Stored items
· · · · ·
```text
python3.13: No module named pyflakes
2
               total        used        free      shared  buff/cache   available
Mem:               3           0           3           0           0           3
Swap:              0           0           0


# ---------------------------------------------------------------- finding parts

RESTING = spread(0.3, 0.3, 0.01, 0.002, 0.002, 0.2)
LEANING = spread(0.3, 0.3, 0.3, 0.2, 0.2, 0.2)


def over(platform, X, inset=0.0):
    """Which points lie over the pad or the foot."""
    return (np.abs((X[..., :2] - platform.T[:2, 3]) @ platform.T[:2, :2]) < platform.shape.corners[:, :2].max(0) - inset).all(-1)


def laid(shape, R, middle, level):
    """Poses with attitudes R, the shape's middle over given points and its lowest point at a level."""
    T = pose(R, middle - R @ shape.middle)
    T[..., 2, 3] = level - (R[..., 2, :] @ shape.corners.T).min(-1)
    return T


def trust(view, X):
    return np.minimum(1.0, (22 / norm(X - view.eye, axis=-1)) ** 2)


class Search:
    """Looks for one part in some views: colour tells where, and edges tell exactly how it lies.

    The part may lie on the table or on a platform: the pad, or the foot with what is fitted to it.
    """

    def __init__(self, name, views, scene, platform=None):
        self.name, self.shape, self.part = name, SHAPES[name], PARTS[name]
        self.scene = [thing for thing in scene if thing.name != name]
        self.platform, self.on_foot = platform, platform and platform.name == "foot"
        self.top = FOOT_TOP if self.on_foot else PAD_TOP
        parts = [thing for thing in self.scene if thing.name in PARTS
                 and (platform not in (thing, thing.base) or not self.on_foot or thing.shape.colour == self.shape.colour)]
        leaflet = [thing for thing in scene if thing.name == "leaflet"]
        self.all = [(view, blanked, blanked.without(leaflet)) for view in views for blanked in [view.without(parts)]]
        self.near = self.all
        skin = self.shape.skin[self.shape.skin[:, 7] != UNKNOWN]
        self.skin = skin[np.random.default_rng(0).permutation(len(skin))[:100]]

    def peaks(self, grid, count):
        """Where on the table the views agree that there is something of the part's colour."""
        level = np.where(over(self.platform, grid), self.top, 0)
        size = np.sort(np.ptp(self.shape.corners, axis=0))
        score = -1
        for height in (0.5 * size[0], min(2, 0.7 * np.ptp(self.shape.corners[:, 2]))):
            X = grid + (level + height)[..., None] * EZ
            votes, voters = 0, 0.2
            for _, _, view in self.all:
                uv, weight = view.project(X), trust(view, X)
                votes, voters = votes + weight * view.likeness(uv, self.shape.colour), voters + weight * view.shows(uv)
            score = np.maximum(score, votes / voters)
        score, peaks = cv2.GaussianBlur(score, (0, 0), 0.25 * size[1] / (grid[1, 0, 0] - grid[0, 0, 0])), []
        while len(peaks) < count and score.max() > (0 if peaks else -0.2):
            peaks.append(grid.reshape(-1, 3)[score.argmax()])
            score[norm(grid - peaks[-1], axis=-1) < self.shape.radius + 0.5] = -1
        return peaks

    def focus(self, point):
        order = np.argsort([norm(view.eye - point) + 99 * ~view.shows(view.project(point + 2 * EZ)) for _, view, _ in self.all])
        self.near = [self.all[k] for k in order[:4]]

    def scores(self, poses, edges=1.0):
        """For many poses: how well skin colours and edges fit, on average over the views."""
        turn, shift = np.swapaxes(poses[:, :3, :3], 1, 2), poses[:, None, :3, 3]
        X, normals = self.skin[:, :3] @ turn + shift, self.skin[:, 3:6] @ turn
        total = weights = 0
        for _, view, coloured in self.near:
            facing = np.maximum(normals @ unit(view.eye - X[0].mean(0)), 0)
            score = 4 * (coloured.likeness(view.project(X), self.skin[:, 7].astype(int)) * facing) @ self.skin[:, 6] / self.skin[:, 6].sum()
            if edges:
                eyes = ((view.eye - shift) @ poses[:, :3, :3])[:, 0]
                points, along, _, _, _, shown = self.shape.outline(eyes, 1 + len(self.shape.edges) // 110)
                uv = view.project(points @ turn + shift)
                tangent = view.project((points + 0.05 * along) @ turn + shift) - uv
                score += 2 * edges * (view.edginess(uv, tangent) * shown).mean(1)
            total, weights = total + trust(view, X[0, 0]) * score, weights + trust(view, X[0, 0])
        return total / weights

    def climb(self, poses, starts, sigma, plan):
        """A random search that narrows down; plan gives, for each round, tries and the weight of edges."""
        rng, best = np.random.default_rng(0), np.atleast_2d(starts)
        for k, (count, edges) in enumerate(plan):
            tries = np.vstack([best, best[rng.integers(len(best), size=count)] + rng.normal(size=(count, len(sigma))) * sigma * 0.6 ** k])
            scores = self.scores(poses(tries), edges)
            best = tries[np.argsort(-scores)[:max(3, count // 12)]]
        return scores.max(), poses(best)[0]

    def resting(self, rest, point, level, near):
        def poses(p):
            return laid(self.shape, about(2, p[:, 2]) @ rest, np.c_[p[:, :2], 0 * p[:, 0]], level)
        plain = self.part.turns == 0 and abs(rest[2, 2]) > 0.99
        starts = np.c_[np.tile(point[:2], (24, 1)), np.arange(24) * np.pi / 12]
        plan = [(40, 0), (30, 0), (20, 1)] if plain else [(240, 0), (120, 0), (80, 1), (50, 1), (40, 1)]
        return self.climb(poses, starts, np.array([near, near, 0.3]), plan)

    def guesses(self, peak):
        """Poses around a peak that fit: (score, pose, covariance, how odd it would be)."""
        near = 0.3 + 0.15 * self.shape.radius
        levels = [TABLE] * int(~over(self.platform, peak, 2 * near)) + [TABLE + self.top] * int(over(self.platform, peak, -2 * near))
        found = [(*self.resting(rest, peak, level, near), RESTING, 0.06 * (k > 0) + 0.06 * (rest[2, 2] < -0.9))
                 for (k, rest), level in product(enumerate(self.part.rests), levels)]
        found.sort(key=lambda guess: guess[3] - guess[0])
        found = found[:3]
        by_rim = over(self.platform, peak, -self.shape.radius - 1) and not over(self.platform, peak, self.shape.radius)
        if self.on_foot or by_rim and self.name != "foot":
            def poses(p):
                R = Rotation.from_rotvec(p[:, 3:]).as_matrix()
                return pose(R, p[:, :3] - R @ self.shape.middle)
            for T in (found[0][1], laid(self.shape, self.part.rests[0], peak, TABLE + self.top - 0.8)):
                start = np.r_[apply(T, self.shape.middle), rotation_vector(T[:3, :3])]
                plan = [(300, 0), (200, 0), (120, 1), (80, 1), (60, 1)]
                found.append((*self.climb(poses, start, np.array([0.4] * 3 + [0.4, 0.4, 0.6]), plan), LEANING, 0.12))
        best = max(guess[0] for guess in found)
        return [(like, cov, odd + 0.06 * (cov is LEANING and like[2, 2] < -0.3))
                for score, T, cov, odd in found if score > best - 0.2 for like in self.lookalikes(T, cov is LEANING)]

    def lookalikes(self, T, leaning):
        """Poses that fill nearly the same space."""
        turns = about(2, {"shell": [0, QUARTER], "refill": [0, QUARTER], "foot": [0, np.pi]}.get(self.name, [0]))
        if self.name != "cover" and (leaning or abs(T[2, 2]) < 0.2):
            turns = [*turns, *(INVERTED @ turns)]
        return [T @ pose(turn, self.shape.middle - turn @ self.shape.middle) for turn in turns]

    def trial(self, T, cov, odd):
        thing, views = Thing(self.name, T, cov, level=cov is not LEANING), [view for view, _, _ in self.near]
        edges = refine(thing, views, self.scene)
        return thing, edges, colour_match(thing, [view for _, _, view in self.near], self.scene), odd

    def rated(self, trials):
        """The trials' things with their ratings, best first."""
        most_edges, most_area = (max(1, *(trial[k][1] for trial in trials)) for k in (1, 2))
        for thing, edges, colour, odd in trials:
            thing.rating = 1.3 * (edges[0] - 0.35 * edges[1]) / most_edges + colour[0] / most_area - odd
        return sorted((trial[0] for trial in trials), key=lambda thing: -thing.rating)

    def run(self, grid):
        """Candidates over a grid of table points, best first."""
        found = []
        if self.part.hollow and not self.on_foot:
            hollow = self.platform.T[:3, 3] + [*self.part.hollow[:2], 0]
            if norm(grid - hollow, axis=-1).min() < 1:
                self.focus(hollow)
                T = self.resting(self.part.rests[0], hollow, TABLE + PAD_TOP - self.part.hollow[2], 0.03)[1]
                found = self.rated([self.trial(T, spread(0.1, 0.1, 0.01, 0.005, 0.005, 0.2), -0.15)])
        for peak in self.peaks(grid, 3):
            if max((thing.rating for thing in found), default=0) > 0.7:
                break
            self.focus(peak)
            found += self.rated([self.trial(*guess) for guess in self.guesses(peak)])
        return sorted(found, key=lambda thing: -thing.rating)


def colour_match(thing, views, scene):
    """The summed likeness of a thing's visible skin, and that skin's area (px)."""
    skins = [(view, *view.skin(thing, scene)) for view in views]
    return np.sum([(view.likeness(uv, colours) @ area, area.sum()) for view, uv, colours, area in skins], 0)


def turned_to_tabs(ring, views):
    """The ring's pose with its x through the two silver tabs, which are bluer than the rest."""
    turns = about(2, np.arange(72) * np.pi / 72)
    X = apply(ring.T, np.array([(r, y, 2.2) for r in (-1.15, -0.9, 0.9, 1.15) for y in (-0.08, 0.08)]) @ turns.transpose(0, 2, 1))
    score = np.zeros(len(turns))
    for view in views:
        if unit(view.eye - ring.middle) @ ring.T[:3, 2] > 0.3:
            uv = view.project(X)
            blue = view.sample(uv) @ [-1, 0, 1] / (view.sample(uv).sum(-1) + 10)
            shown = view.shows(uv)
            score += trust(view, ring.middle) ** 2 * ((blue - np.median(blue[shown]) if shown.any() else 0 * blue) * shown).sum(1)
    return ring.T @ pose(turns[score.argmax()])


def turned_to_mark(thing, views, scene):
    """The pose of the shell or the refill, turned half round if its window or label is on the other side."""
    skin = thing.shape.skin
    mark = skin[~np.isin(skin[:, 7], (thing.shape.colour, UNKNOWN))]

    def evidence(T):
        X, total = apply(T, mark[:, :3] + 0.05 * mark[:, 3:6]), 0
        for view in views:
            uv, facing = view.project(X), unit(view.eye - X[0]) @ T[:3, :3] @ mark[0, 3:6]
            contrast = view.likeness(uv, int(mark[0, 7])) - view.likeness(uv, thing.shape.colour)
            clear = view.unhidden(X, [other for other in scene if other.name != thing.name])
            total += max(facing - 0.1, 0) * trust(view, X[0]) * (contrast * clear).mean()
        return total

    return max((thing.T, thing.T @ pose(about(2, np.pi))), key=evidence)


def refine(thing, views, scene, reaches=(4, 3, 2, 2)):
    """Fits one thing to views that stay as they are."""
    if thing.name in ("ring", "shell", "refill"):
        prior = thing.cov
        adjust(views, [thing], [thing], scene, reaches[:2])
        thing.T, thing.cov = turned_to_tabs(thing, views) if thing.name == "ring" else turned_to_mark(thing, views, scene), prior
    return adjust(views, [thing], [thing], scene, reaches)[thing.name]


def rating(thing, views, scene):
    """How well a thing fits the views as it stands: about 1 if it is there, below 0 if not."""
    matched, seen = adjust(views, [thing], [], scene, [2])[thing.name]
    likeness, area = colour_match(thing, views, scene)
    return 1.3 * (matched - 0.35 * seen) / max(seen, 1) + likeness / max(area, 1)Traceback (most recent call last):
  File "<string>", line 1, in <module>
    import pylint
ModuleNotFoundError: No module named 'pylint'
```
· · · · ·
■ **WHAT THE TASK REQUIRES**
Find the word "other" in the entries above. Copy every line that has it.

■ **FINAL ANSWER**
    """The pose of the shell or the refill, turned half round if its window or label is on the other side."""
            clear = view.unhidden(X, [other for other in scene if other.name != thing.name])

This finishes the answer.